The action was in the ring itself, where women were not allowed to be. Handlers dressed in distinctive garb paraded two birds around the ring while the spectators shouted odds in a rising crescendo of noise. "Chock! Chock! Chock!" was being called by a large group of men, inviting takers on one of the birds at odds of 4:3. The birds themselves showed little desire to engage in combat and were eventually placed together in a wooden cage in the centre of the ring. The cage was removed quickly when one of the birds showed aggression towards the other, and the fight was declared over with the aggressor announced as the winner. I was somewhat relieved that I had not witnessed a killing as, though I find the custom interesting, I am not really keen about the violence. I am told that the metal spurs (taji) are so sharp as to inflict instantaneous death on the loser, but I am not sure whether I believe that. For those who have an interest, by the way, you can buy taji at many of the little antique shops along streets like Jalan Bakung Sari. They come in sets, contained in elaborately engraved wooden boxes. Try Yudha Antique (he only opens late in the afternoon). 
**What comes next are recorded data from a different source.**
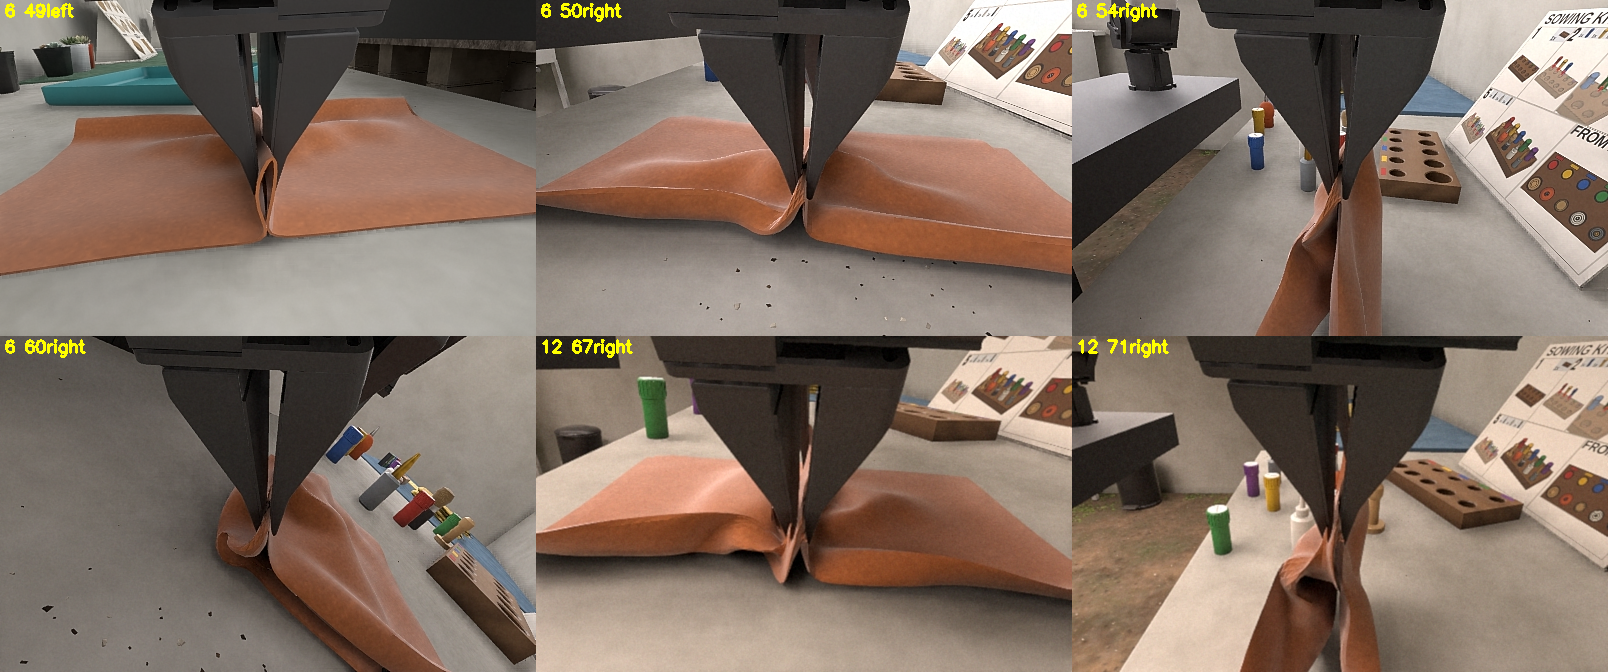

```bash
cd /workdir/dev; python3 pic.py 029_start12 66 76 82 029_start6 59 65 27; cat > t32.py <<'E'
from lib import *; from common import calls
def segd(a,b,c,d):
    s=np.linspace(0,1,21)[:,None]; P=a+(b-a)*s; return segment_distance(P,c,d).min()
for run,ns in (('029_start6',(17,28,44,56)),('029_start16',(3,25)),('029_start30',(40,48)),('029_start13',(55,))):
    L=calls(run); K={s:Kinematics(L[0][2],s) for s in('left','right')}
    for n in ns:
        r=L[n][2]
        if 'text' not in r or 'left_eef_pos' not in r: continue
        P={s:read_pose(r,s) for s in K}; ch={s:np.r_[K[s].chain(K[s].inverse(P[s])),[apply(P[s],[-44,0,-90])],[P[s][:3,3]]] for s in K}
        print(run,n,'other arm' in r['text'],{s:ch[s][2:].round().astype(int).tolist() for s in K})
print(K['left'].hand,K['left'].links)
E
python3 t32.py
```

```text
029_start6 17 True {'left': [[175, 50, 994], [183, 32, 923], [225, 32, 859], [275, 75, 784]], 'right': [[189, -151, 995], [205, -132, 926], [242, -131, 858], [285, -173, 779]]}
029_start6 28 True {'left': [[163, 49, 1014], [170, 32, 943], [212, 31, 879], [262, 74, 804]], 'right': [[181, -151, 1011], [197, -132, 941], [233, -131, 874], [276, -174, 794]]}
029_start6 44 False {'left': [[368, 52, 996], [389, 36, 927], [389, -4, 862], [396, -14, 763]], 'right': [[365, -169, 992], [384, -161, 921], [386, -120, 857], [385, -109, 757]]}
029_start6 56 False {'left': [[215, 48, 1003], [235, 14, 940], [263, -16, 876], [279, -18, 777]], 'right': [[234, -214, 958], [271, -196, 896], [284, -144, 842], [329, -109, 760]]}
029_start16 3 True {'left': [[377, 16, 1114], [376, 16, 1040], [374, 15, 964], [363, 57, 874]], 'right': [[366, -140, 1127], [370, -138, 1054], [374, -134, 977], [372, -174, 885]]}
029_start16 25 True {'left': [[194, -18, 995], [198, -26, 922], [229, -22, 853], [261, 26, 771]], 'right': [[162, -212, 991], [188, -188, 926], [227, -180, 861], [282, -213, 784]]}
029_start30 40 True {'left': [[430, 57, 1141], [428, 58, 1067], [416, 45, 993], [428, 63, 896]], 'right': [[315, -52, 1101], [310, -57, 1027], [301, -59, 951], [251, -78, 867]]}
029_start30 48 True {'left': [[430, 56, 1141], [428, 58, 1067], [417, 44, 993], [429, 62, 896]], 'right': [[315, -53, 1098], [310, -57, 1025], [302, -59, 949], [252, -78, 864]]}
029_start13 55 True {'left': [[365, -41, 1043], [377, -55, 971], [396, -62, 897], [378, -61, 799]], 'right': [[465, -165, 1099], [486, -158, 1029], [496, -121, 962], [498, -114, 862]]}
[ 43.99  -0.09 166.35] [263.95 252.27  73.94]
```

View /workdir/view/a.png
Cock fights used to be officially banned in Bali, although you could always find an illegal fight if you really wanted to. Most tourists were oblivious to the fact that one of the largest cockfights in Bali regularly took place in a vacant lot off Jalan Kartika, near the Santika hotel entrance. It seems in recent years, since the fall of Suharto, the practice is returning to the open again. Tana told us that there were now numerous cockfights around Bali, all of which took place with the full knowledge of the police. Police were easily bribed, he said, and if you encountered a policeman who refused a bribe you could always threaten him with sorcery if he didn't comply (cockfights are said to have very powerful mystical powers which can be directed against enemies and unbelievers). 
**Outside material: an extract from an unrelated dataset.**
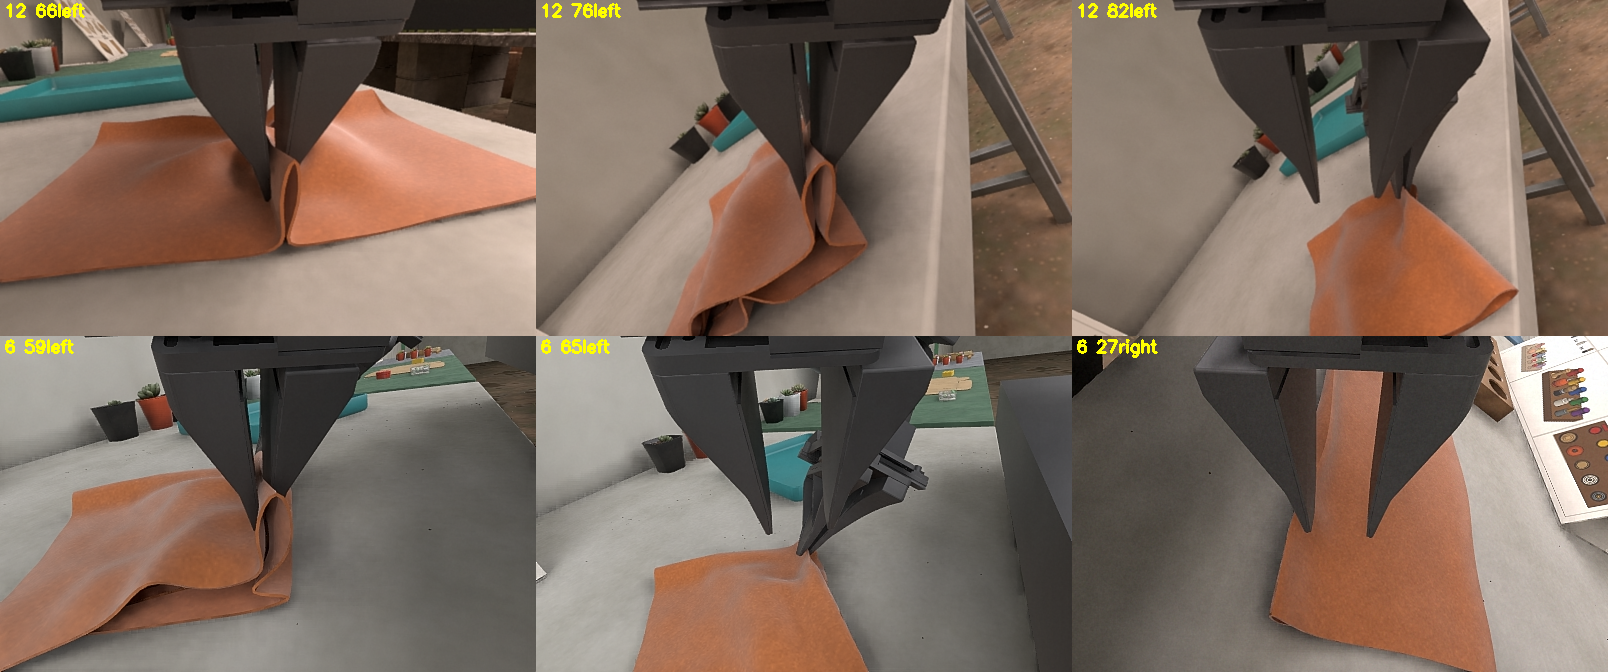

We left Penglipuran as the rain started and crept back to Kuta in a driving afternoon storm. Miraculously the storm cleared long enough for us to admire the view from a hillside temple at Bukit Jati where Tana produced a thermos with piping hot coffee and biscuits for us to enjoy on the side of the road. It was an opportunity to engage Ferry the driver, who had been silent most of the way. I was right about his non-Balinese appearance. It turned out that he was a Timorese refugee who had made his way to Bali a few years ago. He had decided to cut all his ties with Timor and now saw his future in Bali, where he had taken a Balinese wife. His family was still in Timor and he talked about them with incredible sadness, the more so because he believed that he would never see them again. 

The tour ended with all of us being deposited back at our hotels tired but satisfied. I didn't see Tom and Kylie again, and I can only hope that Tom's system survived the holiday and Kylie didn't punch up any Balinese drivers. The music teacher and her father arranged to join me again on another Tour East trip to Mt Batukau in a couple of days.

That evening I had a light snack in the noisy food hall at the Matahari Department Store. After indulging myself with the purchase of a few shirts I strolled back down Jalan Kartika to the hotel with plans to return to Celuk the next day to shop for silver.